I don't know much about Tony Scott the man, but I loved a lot of his movies, even a few that I also kind of hated. That's the kind of filmmaker Scott was — an intense and frequently ahead-of-the-curve pop visionary who helped pioneer the aggressive, violent, hyperstylized brand of moviemaking that defines so many blockbusters today. Scott, who began his career as a commercial director, and directed thousands of TV commercials before making his first full length film, crafted super-slick movies that had the 100 percent trailer-friendly look, feel, and pacing of high-end commercials — indeed, they played like advertisements for themselves.

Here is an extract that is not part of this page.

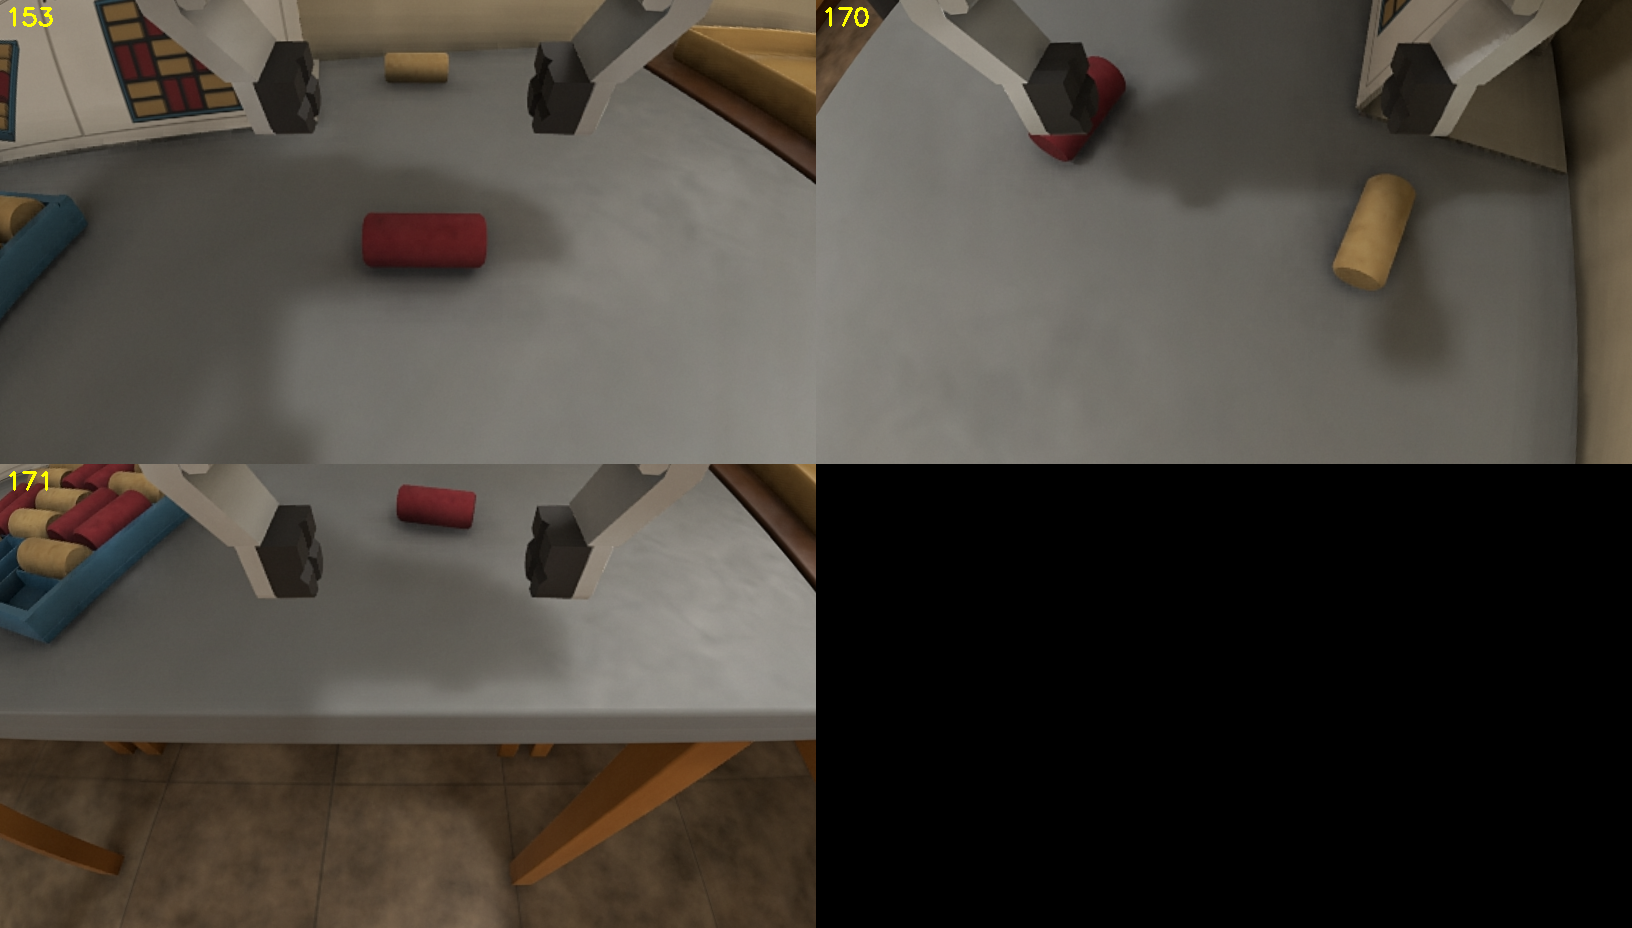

At his best, Scott was a better narrative filmmaker than he often got credit for, especially in the underrated Crimson Tide and Days of Thunder. Enemy of the State, despite its movie-world absurdities, remains the best movie about the modern surveillance society and the terrifying power of secret government power to spy on anyone, anywhere, at any time. Despite the flak it sometimes gets, Top Gun was the cinematic equivalent of a perfect pop song, or perhaps the feature-length music video to go with it. Even Scott's most mediocre movies — The Last Boy Scout, The Fan, Deja Vu — were still engaging little pulp pleasures.

But ultimately his movies weren't really about story — they were about sensation. Scott loved sound and spectacle, and tried whenever possible to provide maximum levels of both. He loved over the top violence and action sequences as well as sound design built to split ear drums. Enough was never enough for Scott; excess justified itself.

He was among the first big-budget directors to edit his films with the rapid fire pacing that's become so common in summer blockbusters, emphasizing speed and sensory overload rather than traditional geography and linearity. He was as awesome as Michael Bay before Michael Bay ever made a movie — and far more twisted.

That's how we got pictures like Domino, a 2005 romp that starred Keira Knightley in the not-very-true story of a young female bounty hunter. The movie, delivered in blast and bursts that resembled headaches more than scenes, appeared to have been edited with a rototiller. It's a bizarre and semi-unwatchable take on mass media depictions of violence, the star machine, and reality television, and it features some of the most outlandishly grisly bloodshed of Scott's oeuvre. It's a punishing experiment that can never quite decide if it wants to be funny or horrifying or stultifying, and mostly it ends up participating in the sordid, sadistic entertainment it half-assedly tries to critique. 

But my goodness, what a picture. It's outrageously outrageous, less a movie than an all out sensory assault, like some delirious, insane, nightmare vision of an action blockbuster. I couldn't stand it, or forget it, and that's why — despite the fact that it's basically a failure — I still kind of love it.

And, ultimately, it's why I love Scott's films. He understood the power of pop — to entertain, to amuse, to subvert, to offend, to irritate, to pound an audience's mind into a pleasantly addled puddle of mush for a couple of hours. At his best, he made movies that you might love, you might hate, but you couldn't possibly wipe from your memory. I hope his sounds and images stay lodged, however uncomfortably, in our collective consciousness for a long time to come. Rest in peace.